A.10) Why should practitioners keep their profile up to date?

It is important for practitioners to ensure that the organisations they have a relationship with have the most up-to-date information to maintain their insurer recognition statuses and hospital practising privileges. Making sure the profile is up to date is their responsibility and it is in their best interest that the information is accurate to support compliance and transparency across the sector.


A.11) What about practitioners who aren’t registered with the GMC?

The PPR is available for all regulated healthcare professionals who practise in the private health sector. It covers eight of the UK’s statutory regulators: the GMC, GDC, GPhC, GCC, GOC, GOsC, HCPC and NMC.


A.12) What guarantees can you give that the information on the register is accurate and up-to-date?

It is the practitioner’s responsibility to ensure their information is accurate and up to date as per Healthcode’s terms and conditions, but it is also in their best interest to ensure private medical insurers and hospitals have accurate information about their practice.


A.13) Will we have visibility of insurer recognition based on the specialist and treatment location?

This information is available in the standard service of The PPR on subscription.
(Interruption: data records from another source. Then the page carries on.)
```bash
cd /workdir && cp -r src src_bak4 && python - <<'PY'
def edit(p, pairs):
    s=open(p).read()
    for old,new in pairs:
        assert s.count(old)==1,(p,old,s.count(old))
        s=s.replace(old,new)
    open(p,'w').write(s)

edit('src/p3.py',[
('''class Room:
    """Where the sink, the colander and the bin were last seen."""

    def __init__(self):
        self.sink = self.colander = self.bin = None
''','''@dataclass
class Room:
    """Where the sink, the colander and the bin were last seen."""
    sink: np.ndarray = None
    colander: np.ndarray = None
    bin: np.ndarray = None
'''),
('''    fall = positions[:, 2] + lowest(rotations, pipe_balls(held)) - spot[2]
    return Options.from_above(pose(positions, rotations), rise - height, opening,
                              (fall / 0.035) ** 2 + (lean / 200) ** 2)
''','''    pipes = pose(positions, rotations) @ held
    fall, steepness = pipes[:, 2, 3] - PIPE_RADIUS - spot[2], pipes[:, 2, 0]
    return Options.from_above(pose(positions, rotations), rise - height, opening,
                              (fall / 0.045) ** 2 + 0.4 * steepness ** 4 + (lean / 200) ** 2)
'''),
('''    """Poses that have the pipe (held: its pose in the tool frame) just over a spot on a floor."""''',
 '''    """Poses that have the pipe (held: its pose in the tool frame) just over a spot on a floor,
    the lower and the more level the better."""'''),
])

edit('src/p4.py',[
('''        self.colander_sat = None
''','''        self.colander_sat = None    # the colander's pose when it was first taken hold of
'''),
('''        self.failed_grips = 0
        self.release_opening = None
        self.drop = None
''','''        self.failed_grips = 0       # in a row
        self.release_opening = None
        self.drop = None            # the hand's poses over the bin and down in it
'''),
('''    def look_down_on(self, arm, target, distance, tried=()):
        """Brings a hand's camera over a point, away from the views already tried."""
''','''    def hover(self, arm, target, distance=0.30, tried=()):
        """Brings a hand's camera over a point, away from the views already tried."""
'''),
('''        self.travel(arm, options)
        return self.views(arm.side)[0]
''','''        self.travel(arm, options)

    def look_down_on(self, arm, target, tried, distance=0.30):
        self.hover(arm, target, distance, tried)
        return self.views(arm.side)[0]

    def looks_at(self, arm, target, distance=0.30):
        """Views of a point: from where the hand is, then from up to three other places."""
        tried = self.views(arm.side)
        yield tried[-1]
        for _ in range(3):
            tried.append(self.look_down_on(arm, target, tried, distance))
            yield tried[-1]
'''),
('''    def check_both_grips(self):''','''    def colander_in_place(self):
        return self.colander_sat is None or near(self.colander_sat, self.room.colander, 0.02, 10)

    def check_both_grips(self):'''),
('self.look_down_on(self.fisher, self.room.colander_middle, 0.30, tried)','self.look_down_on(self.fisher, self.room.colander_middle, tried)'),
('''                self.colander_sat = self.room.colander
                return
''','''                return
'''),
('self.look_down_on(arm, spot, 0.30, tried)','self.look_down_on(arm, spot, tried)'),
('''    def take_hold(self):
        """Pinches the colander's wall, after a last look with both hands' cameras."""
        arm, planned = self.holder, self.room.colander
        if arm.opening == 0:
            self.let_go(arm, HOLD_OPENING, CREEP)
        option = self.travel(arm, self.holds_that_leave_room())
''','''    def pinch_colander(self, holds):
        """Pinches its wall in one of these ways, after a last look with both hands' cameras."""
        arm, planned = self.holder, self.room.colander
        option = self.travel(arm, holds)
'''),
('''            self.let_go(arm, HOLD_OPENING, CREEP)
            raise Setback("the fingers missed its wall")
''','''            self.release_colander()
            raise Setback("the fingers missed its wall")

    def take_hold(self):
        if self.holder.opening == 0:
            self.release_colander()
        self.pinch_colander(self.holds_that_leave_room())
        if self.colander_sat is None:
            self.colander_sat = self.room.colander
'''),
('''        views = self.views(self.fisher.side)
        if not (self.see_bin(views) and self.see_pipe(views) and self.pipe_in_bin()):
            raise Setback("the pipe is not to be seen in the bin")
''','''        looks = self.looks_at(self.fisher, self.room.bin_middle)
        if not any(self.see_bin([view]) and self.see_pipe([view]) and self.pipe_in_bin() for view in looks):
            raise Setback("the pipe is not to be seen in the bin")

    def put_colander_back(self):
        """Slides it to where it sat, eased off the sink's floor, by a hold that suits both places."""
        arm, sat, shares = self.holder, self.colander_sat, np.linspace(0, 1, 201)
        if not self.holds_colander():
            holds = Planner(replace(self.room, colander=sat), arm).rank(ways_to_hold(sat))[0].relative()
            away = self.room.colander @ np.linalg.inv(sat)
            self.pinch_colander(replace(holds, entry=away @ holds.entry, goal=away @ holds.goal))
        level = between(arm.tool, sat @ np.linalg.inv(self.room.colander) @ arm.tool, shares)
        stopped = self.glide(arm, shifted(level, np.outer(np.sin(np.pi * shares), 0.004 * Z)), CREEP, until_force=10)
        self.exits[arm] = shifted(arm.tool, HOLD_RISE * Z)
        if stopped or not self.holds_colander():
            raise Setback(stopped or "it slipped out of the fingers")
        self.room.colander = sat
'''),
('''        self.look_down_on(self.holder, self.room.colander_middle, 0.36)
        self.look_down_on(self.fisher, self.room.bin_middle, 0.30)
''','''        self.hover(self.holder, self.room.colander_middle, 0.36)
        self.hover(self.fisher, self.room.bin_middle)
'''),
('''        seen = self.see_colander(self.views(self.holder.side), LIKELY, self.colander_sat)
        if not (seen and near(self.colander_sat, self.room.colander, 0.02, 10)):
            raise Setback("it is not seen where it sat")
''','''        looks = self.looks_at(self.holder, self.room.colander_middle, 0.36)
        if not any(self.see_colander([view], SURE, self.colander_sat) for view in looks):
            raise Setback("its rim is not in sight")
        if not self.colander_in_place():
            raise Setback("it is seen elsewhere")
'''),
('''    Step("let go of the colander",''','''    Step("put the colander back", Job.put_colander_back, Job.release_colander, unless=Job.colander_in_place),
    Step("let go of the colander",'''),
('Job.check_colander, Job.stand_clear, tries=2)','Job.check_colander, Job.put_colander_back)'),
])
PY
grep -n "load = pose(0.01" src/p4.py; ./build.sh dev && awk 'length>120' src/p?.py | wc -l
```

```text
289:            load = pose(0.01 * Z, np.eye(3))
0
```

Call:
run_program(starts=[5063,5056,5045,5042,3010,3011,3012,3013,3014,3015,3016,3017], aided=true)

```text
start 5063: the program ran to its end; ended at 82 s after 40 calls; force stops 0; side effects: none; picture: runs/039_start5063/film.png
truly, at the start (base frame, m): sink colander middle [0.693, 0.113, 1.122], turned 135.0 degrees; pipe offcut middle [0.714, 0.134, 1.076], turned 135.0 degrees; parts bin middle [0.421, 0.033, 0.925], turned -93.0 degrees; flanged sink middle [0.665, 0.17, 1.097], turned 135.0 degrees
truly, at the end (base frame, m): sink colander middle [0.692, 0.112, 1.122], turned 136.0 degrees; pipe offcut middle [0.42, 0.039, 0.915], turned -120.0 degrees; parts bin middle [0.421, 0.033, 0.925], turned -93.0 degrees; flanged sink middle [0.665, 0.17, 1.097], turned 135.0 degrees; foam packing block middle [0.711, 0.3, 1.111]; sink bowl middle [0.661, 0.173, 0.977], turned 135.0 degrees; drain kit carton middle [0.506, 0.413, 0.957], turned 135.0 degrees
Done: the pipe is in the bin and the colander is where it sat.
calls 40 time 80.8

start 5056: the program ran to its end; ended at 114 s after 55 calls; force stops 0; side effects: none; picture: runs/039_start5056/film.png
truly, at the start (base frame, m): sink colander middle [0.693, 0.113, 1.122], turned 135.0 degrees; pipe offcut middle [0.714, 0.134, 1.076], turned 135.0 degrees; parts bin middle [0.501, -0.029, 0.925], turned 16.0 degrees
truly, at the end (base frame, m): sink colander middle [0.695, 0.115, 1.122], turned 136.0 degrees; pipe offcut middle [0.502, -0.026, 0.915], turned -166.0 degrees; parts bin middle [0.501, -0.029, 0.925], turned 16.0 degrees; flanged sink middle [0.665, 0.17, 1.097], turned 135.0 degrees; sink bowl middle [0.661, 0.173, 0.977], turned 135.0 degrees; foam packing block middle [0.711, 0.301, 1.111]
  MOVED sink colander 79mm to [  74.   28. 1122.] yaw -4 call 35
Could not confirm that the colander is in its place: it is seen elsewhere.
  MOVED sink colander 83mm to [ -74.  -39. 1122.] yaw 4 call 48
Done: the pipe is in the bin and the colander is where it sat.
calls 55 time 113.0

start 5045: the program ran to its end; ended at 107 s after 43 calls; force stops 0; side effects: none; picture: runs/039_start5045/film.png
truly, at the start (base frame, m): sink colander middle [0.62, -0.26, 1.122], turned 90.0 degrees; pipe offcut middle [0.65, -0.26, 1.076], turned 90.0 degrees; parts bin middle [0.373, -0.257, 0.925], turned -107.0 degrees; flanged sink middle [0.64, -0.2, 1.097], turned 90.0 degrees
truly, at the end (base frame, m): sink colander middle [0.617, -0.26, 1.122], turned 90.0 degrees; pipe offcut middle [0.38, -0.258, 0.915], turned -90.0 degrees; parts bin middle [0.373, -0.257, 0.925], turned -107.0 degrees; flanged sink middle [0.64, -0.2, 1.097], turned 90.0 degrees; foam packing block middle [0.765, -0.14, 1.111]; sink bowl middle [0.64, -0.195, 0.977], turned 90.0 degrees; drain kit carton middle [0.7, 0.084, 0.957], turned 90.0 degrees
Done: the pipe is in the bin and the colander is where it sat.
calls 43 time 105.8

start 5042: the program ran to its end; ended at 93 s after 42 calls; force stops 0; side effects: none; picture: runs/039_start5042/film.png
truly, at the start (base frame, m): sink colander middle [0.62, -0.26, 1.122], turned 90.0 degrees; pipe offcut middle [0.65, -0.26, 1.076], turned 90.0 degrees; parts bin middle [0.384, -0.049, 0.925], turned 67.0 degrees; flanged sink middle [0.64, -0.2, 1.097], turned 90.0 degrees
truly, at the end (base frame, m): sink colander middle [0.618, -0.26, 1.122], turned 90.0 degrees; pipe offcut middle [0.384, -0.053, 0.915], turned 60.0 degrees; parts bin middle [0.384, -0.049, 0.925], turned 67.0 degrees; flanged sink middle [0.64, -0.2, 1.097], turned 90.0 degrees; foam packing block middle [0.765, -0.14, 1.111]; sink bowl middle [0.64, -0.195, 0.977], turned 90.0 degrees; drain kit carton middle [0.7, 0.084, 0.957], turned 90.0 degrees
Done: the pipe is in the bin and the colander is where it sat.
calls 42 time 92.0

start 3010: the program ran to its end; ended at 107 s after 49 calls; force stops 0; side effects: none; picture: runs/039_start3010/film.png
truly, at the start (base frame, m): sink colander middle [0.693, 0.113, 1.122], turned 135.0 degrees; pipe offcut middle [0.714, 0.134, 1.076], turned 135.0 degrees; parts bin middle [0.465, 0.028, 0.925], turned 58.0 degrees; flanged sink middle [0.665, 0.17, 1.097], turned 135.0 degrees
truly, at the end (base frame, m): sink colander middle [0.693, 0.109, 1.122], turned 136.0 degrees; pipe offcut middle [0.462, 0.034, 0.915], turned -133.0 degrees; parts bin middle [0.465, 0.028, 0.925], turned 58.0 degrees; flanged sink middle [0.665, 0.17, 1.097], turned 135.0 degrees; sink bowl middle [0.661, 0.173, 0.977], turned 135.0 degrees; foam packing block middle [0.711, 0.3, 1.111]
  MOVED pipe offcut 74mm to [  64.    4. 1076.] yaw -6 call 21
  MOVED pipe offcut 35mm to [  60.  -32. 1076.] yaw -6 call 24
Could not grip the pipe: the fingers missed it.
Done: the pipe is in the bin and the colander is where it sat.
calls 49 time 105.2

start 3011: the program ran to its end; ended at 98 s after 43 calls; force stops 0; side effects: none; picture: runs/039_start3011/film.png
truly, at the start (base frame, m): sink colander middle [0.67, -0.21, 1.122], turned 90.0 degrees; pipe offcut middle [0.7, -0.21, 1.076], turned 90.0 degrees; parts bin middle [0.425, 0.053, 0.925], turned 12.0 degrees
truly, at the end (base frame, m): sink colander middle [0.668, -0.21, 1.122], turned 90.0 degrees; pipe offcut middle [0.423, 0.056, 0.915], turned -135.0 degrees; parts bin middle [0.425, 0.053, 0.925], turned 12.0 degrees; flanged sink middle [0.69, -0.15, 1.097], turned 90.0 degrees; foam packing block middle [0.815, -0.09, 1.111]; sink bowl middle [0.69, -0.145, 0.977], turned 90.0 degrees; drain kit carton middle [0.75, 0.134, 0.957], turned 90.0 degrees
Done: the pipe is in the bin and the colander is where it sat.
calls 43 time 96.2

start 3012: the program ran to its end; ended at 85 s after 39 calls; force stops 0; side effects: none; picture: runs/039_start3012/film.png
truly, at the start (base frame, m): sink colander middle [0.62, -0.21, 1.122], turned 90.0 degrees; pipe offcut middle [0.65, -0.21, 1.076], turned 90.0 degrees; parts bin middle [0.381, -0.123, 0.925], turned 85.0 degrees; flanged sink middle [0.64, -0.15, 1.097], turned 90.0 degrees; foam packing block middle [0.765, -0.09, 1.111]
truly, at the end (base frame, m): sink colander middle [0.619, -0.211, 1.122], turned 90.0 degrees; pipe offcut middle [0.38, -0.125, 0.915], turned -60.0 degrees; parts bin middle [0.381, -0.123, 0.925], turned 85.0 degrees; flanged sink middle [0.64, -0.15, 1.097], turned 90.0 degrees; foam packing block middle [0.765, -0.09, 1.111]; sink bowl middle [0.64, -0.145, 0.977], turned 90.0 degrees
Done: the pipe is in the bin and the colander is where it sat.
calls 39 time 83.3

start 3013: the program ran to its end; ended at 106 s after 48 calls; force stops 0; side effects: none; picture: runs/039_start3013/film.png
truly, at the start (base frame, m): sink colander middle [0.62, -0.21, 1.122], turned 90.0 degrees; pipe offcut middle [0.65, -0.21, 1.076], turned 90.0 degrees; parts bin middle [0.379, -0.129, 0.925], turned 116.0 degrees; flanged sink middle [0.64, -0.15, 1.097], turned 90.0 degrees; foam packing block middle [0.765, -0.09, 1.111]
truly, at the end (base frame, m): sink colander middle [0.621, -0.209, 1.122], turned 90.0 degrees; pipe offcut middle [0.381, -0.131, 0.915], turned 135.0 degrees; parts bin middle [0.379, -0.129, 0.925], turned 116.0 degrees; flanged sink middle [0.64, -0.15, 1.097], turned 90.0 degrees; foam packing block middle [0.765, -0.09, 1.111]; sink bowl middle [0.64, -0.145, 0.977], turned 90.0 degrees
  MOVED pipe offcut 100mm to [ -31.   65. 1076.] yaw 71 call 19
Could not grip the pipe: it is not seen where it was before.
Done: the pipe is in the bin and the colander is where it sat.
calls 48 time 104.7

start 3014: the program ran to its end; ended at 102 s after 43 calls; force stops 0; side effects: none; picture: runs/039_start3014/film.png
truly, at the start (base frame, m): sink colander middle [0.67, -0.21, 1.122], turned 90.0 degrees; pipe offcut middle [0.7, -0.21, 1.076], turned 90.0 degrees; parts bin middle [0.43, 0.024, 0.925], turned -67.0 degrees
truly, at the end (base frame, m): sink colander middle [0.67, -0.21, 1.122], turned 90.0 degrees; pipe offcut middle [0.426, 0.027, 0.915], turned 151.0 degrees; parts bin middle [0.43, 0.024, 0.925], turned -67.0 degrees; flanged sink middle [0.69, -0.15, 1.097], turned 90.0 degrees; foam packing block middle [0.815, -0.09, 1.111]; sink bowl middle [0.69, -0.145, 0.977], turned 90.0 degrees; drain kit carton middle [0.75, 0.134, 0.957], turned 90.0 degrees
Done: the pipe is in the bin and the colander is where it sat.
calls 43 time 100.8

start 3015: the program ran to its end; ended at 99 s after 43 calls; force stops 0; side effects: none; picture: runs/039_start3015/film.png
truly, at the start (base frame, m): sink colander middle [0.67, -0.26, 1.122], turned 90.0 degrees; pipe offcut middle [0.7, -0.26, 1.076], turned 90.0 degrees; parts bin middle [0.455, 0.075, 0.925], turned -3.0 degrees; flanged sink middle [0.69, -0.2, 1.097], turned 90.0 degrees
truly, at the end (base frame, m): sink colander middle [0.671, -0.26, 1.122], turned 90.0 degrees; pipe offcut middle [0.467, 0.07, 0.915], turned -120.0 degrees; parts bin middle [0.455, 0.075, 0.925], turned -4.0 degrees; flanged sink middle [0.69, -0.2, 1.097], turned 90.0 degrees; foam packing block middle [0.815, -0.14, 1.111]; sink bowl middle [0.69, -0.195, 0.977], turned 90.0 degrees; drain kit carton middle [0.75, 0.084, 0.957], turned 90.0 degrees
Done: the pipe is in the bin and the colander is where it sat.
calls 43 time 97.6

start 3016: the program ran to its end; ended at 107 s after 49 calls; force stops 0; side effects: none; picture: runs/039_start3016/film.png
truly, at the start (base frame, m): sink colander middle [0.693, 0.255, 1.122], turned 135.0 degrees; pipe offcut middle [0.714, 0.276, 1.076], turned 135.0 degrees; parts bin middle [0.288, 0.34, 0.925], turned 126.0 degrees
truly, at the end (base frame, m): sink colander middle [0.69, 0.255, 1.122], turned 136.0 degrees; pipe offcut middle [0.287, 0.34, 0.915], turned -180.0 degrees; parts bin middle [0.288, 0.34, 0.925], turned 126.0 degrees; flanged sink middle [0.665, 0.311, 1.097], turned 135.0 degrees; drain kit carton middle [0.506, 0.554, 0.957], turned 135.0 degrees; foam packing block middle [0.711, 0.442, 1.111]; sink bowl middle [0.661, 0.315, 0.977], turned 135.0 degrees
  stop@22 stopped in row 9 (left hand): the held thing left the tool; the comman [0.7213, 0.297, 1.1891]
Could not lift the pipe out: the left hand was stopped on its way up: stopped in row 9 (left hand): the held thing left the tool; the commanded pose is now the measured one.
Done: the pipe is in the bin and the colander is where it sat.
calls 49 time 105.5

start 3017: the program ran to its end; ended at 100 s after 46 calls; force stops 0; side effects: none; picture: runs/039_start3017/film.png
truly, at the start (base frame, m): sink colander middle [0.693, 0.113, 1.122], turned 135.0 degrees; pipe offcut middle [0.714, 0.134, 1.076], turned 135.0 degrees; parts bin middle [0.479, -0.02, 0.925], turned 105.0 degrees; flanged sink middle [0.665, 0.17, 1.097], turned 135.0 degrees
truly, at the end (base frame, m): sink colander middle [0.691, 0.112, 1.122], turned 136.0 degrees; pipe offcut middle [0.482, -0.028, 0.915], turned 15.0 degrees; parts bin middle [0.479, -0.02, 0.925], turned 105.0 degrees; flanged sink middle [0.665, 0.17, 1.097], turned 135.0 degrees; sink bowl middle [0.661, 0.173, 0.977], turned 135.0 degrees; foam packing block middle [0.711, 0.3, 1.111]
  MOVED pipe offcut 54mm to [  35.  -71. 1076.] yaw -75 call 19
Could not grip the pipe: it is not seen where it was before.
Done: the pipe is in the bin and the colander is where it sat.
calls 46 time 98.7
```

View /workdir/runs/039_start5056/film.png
Insurer recognition is based on the practitioner.


A.14) If we are on the basic service what happens if bills fail due to insurer recognition?

The practitioner must be recognised by the insurer if they appear on a bill. If bills for specific practitioners are failing due to PMI recognition issues the hospital will need to contact the practitioner concerned. However, hospitals can see insurer recognition if they subscribe to the standard service.

 

 A.15) Insurance companies are not including our hospital in their referrals for a particular practitioner, why is that?
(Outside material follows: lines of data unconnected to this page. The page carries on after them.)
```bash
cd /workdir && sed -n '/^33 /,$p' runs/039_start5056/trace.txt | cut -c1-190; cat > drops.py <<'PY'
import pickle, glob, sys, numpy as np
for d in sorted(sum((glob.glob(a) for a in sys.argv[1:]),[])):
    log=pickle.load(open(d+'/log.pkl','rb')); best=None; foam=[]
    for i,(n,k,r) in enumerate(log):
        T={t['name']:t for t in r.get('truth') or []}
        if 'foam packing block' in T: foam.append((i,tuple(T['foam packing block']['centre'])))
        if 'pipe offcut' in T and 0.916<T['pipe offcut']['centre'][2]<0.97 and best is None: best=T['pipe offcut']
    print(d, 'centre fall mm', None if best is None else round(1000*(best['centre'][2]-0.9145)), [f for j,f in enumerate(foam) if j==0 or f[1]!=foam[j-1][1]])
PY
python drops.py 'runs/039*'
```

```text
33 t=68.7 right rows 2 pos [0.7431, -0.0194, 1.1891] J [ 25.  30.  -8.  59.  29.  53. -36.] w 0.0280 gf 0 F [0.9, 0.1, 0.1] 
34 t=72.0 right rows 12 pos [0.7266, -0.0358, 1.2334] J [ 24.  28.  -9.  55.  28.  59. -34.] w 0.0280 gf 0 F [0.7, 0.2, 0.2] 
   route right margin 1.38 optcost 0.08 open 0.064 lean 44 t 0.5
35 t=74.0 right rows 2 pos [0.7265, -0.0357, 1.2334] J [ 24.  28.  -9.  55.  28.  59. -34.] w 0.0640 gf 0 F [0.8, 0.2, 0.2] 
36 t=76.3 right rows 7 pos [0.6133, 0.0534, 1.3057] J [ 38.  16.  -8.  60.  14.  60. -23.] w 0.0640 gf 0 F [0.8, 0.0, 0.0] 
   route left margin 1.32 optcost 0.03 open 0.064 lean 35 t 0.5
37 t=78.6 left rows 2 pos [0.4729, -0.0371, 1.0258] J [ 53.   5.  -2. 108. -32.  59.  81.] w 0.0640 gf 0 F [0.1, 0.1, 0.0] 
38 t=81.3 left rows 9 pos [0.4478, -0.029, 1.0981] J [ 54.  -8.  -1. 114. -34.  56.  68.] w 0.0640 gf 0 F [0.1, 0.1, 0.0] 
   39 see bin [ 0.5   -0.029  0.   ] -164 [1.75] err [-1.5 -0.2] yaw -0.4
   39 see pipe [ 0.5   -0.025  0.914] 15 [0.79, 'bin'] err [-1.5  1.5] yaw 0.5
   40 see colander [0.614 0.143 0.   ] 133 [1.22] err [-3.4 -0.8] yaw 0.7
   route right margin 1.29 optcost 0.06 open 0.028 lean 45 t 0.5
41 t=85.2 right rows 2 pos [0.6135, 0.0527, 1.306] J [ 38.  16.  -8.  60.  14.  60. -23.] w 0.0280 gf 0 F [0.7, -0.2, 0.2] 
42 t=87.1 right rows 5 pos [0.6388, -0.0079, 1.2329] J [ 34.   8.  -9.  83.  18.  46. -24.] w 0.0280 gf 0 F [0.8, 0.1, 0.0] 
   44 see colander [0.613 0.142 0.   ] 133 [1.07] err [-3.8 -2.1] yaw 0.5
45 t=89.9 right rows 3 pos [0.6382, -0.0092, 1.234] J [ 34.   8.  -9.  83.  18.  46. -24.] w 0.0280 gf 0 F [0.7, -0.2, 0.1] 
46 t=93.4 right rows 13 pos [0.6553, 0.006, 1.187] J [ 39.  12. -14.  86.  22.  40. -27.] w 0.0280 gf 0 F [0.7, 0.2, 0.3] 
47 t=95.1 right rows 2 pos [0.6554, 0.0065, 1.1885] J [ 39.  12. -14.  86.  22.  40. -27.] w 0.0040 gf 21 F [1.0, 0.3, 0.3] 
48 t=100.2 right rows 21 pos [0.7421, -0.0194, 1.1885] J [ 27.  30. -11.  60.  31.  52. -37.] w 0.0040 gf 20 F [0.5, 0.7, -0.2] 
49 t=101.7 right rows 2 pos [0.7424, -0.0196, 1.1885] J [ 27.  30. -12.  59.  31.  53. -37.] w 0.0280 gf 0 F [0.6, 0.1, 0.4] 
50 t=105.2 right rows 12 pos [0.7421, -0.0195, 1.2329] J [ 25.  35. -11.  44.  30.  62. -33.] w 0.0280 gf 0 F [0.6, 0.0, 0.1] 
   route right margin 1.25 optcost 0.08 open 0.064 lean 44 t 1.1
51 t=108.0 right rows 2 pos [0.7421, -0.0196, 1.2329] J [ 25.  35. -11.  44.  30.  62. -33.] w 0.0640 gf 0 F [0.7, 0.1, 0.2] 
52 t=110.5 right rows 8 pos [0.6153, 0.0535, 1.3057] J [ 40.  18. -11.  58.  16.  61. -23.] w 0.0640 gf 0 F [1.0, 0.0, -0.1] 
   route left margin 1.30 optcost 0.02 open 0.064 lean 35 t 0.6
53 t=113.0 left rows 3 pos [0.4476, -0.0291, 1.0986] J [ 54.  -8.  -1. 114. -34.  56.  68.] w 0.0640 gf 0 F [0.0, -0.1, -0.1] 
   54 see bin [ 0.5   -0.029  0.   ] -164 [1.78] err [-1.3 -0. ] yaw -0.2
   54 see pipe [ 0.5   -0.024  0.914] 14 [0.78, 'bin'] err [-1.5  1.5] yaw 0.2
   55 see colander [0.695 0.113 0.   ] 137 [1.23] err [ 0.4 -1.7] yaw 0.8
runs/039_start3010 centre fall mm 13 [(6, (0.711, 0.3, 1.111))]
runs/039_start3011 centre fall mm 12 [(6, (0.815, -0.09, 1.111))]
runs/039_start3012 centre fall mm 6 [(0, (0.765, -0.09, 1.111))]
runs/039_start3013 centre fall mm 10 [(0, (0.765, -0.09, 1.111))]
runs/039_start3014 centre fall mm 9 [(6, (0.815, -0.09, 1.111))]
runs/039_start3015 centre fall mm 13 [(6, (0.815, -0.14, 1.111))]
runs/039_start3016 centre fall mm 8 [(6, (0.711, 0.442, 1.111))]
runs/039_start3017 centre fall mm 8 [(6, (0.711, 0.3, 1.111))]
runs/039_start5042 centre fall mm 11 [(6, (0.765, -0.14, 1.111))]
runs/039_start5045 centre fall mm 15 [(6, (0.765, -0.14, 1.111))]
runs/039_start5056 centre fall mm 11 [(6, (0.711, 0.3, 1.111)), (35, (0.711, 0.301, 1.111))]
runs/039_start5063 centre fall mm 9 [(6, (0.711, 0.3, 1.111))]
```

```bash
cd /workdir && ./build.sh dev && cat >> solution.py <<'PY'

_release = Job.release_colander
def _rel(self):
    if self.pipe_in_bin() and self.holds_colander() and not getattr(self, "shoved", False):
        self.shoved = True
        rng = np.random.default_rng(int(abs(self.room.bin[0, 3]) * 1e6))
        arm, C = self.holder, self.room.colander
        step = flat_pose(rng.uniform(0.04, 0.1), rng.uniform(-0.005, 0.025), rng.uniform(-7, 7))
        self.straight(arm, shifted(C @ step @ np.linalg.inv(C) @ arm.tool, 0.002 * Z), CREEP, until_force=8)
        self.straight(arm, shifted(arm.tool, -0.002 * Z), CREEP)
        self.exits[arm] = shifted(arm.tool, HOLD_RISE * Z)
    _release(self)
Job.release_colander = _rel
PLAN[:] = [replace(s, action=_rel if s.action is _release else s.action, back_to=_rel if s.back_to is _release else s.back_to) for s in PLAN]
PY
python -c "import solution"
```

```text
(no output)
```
This may be because the practitioner is not registered on The PPR. For those insurers that have adopted The PPR as their recognition system, the practitioner must be on The PPR and indicate they practise at your hospital. Practitioners can register on The PPR at www.theppr.org.uk.

 

A.16) Will we need to wait for the practitioner to enter the treatments and procedures they provide on their profile so a bill will not fail?

This is procedure credentialing and is currently not part of this release. Procedure credentialing will be introduced in a later phase.


A.17) How does this affect the process when we need a specialist mapped/added to our hospital?

You will no longer be able to contact Healthcode Customer Services to perform this service. Using The PPR you should search the database and link the practitioner to your hospital. If you are unable to find the practitioner, it will either be because they do not have a PPR profile or they are not known to Healthcode and have never been listed on an electronic bill. You therefore need to request that the practitioner registers with The PPR at www.theppr.org.uk. Once this has been done and the set-up of his/her profile is completed, any hospitals on their profile will be notified.


A.18) Will specialists be able to see what the hospital bills?

No, practitioners do not have visibility of hospital bills via Healthcode.


A.19) What checks are performed on initial registration?

Healthcode will perform standard verification and validation of professional numbers against the following regulatory bodies on new registrations:

  • General Medical Council (GMC)
  • General Chiropractic Council (GCC)
  • General Dental Council (GDC)
  • General Optical Council (GOC)
  • General Osteopathic Council (GOsC)
  • General Pharmaceutical Council (GPC)
  • Health and Care Professions Council (HCPC)
  • Nursing and Midwifery Council (NMC)

Healthcode also undertakes the manual checking that information on new registrations are sensible, the files are relevant, suitable and readable and renewal dates are in the future.